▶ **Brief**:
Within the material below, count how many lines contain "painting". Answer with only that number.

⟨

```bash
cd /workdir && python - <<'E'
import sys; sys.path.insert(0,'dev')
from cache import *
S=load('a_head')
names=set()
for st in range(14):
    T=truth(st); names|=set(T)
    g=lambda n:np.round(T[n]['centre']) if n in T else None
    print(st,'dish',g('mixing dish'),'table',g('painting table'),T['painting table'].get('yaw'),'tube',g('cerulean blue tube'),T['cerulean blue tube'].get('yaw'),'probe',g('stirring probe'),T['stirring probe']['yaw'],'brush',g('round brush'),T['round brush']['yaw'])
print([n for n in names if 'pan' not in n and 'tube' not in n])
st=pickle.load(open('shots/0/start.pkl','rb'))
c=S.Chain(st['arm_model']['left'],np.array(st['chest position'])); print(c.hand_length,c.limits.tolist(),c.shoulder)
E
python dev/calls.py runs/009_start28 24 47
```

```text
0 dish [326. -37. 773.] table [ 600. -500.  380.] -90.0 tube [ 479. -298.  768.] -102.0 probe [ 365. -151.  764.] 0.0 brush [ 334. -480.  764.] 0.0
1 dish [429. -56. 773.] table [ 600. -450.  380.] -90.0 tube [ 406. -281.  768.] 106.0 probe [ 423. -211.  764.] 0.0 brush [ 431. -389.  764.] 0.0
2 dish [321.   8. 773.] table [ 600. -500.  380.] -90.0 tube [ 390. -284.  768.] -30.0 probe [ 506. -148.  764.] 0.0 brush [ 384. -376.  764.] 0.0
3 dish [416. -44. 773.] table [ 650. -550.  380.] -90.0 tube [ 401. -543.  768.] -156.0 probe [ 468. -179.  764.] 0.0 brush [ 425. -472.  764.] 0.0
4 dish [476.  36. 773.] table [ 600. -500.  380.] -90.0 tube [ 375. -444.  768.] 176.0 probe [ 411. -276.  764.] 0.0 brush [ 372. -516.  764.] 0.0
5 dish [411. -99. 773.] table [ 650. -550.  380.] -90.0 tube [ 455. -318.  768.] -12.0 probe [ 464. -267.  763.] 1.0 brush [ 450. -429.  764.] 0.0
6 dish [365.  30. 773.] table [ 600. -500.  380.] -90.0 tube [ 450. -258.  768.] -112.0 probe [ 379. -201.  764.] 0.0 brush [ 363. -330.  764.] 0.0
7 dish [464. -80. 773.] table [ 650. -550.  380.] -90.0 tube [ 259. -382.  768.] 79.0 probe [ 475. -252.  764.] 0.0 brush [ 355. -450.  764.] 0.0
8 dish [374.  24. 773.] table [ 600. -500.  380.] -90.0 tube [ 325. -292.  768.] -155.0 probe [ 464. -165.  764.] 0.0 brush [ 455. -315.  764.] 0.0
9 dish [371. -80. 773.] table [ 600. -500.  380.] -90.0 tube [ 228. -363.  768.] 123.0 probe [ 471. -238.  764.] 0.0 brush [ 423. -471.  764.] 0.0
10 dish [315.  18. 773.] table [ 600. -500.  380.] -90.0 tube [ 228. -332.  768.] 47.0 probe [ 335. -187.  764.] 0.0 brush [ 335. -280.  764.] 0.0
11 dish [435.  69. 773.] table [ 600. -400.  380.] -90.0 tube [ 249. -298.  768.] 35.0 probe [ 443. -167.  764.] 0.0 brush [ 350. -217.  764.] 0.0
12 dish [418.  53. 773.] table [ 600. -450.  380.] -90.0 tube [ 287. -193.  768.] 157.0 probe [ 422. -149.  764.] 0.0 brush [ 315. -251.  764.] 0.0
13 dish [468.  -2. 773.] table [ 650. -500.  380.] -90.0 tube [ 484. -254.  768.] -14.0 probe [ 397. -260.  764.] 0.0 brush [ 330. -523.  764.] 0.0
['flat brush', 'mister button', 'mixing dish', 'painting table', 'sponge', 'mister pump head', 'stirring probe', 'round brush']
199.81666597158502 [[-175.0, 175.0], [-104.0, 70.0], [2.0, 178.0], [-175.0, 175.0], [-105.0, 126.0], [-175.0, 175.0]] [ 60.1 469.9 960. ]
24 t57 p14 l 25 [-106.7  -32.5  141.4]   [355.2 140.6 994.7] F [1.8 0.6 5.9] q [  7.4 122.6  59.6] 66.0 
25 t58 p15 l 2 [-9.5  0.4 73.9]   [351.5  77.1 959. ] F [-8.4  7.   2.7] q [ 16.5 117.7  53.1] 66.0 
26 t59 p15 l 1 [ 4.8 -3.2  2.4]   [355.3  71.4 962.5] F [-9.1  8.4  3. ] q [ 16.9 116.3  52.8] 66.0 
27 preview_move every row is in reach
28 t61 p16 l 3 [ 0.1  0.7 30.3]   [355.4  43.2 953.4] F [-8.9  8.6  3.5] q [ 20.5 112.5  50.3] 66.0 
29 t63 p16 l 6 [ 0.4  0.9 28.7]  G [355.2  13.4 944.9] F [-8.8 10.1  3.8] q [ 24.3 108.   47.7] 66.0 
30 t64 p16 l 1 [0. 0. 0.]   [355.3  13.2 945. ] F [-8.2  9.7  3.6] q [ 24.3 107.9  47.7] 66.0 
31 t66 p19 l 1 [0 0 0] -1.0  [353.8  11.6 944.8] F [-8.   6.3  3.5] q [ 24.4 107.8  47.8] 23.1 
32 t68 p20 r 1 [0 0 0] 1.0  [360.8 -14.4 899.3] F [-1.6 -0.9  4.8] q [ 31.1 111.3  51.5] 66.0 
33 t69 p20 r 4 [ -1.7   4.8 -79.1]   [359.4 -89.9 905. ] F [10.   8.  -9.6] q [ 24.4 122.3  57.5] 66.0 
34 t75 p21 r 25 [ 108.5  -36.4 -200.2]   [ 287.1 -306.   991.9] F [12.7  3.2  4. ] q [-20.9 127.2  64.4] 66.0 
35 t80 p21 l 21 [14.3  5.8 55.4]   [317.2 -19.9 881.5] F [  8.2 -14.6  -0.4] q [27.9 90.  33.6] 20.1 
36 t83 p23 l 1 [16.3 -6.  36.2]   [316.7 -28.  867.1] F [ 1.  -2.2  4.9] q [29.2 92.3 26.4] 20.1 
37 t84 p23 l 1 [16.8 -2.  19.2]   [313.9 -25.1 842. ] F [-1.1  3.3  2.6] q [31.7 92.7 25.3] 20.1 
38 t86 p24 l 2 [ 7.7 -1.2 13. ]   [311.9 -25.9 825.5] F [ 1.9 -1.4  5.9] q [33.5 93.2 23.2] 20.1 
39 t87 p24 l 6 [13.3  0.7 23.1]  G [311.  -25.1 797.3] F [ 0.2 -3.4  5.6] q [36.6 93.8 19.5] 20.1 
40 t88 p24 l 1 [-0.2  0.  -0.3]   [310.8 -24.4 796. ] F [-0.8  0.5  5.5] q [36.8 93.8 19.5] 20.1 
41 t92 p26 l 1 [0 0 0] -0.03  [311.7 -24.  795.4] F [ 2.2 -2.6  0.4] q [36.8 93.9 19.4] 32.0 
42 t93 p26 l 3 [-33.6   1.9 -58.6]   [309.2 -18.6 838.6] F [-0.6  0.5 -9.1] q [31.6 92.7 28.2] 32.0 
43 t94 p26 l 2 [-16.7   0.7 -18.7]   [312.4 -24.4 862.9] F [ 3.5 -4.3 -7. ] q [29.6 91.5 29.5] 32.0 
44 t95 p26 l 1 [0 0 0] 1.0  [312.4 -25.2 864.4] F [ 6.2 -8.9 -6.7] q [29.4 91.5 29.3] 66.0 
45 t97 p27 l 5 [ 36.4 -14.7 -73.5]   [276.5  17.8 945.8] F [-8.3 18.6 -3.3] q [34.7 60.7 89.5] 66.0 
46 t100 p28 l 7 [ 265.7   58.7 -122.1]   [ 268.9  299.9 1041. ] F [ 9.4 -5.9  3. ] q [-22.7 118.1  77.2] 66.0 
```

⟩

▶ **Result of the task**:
2